8
For Dillon in the Mini Cooper, the run from London went easily enough. Although there was a light covering of snow on the fields and hedgerows the roads were perfectly clear and not particularly busy. He was in Dorking within half an hour. He passed straight through and continued towards Horsham, finally pulling into a petrol station about five miles outside.
As the attendant was topping up the tank Dillon got his road map out. ‘Place called Doxley, you know it?’
‘Half a mile up the road on your right a signpost says Grimethorpe. That’s the airfield, but before you get there you’ll see a sign to Doxley.’
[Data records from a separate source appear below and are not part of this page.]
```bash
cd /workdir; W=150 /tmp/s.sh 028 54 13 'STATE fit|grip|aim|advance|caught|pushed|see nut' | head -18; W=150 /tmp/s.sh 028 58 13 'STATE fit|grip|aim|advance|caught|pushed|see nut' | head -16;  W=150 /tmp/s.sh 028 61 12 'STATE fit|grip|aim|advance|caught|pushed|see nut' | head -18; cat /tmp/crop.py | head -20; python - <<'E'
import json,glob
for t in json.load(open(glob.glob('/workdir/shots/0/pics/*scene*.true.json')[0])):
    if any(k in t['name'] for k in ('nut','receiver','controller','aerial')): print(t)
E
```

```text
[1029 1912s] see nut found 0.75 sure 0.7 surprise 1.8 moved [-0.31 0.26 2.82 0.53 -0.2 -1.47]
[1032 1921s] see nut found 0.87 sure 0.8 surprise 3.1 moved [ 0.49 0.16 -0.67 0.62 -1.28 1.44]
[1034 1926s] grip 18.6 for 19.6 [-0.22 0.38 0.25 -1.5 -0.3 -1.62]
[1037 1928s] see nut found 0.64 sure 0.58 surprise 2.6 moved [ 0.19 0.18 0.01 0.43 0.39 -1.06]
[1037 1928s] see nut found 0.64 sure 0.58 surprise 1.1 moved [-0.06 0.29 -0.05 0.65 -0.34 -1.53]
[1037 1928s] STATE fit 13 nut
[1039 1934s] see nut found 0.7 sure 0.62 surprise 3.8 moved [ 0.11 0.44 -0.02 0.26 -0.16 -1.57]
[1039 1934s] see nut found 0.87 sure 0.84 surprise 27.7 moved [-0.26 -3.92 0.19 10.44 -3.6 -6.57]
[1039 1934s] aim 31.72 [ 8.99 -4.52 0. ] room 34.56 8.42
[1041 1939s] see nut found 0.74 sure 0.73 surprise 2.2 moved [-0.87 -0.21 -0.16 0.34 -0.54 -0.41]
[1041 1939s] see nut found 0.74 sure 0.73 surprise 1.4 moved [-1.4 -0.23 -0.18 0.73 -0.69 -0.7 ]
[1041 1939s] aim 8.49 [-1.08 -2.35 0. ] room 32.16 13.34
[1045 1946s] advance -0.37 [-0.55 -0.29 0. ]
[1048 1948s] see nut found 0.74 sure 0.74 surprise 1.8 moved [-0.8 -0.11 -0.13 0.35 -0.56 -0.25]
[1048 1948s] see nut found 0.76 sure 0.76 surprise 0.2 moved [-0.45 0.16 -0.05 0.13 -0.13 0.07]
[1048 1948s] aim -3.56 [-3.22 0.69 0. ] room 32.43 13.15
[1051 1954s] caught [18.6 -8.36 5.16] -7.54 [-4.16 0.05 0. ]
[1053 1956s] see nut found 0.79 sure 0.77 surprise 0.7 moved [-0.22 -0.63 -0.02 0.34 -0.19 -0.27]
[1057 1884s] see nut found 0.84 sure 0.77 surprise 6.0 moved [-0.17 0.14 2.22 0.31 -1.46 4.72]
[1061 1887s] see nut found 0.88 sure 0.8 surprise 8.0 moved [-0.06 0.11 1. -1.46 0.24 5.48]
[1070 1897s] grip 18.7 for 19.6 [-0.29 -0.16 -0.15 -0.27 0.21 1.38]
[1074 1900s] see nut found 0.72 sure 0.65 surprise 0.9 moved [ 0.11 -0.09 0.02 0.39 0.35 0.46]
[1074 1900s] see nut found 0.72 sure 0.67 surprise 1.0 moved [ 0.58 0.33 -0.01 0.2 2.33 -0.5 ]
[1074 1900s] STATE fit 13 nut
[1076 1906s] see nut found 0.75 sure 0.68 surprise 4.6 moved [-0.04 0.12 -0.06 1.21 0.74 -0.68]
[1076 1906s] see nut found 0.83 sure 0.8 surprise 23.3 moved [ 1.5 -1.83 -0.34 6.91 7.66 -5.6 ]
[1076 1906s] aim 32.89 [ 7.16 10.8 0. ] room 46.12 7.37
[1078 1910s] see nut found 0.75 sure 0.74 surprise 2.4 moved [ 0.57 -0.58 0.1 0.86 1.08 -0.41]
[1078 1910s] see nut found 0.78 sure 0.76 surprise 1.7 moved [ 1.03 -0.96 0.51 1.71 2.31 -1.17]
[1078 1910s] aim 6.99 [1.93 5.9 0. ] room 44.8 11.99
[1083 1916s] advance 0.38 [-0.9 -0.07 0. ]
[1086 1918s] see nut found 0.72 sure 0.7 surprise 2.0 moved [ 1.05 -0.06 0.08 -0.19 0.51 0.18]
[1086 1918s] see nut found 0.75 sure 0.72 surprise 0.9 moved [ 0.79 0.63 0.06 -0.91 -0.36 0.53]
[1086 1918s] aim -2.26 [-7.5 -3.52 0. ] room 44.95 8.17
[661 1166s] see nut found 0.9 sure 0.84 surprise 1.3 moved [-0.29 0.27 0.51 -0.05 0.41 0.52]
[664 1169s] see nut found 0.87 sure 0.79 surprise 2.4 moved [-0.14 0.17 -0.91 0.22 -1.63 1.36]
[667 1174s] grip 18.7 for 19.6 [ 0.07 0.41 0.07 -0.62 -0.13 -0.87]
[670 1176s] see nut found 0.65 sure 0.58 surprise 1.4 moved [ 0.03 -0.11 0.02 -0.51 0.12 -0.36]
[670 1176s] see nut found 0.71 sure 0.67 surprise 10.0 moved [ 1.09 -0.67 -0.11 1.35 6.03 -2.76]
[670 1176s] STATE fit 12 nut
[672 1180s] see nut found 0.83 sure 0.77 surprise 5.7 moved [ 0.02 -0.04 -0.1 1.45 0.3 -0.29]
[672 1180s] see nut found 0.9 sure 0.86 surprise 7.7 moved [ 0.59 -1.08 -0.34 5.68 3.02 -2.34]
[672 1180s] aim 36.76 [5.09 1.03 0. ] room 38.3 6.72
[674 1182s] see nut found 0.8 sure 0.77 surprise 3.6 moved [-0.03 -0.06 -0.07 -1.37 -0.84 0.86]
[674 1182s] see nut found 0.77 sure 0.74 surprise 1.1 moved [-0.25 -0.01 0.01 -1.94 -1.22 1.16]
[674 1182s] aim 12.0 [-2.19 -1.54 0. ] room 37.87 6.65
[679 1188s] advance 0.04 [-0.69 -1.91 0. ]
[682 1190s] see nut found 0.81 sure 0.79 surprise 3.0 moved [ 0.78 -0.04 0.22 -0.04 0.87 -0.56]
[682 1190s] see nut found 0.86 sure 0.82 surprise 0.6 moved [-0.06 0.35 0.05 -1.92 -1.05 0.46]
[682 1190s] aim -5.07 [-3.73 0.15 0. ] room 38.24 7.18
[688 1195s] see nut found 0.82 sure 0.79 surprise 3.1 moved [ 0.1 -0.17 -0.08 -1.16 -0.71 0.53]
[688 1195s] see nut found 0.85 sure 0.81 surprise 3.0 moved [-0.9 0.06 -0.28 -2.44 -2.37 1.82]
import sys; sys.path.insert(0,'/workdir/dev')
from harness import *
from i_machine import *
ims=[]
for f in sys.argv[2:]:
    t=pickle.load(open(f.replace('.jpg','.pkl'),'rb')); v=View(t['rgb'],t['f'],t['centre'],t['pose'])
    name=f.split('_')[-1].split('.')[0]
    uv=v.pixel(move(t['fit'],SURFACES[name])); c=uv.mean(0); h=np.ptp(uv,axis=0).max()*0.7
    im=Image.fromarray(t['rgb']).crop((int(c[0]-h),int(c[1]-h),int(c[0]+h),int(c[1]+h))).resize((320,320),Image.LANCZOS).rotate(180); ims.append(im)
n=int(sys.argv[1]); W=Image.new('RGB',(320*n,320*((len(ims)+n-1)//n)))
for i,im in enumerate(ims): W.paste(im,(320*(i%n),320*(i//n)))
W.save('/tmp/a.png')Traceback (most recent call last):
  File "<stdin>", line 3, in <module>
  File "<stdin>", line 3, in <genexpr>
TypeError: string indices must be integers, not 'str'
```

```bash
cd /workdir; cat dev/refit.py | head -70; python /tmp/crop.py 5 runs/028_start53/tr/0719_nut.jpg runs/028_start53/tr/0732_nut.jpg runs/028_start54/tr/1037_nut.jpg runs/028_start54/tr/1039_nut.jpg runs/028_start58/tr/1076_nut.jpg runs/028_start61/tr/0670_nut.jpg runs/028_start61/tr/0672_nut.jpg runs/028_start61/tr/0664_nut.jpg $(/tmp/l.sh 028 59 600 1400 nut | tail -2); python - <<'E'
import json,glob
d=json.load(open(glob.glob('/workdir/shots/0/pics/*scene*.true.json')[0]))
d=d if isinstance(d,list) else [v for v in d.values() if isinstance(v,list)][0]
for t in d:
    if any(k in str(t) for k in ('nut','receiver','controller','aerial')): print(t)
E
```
‘So it’s not far from here?’
‘Three miles maybe, but it might as well be the end of the world.’ The attendant chuckled as he took the notes Dillon gave him. ‘Not much there, mister.’
‘Thought I’d take a look. Friend told me there might be a weekend cottage going.’
‘If there is, I haven’t heard of it.’
Dillon drove away, came to the Grimethorpe sign within a few minutes, followed the narrow road and found the Doxley sign as the garage man had indicated. The road was even narrower, high banks blocking the view until he came to the brow of a small hill and looked across a desolate landscape, powdered with snow. There was the occasional small wood, a scattering of hedged fields and then flat marshland drifting towards a river which had to be the Arun. Beside it, perhaps a mile away, he saw houses, twelve or fifteen, with red pantiled roofs and there was a small church, obviously Doxley. He started down the hill to the wooded valley below and as he came to it, saw a five-barred gate standing open and a decaying wooden sign with the legend ‘Cadge End Farm’.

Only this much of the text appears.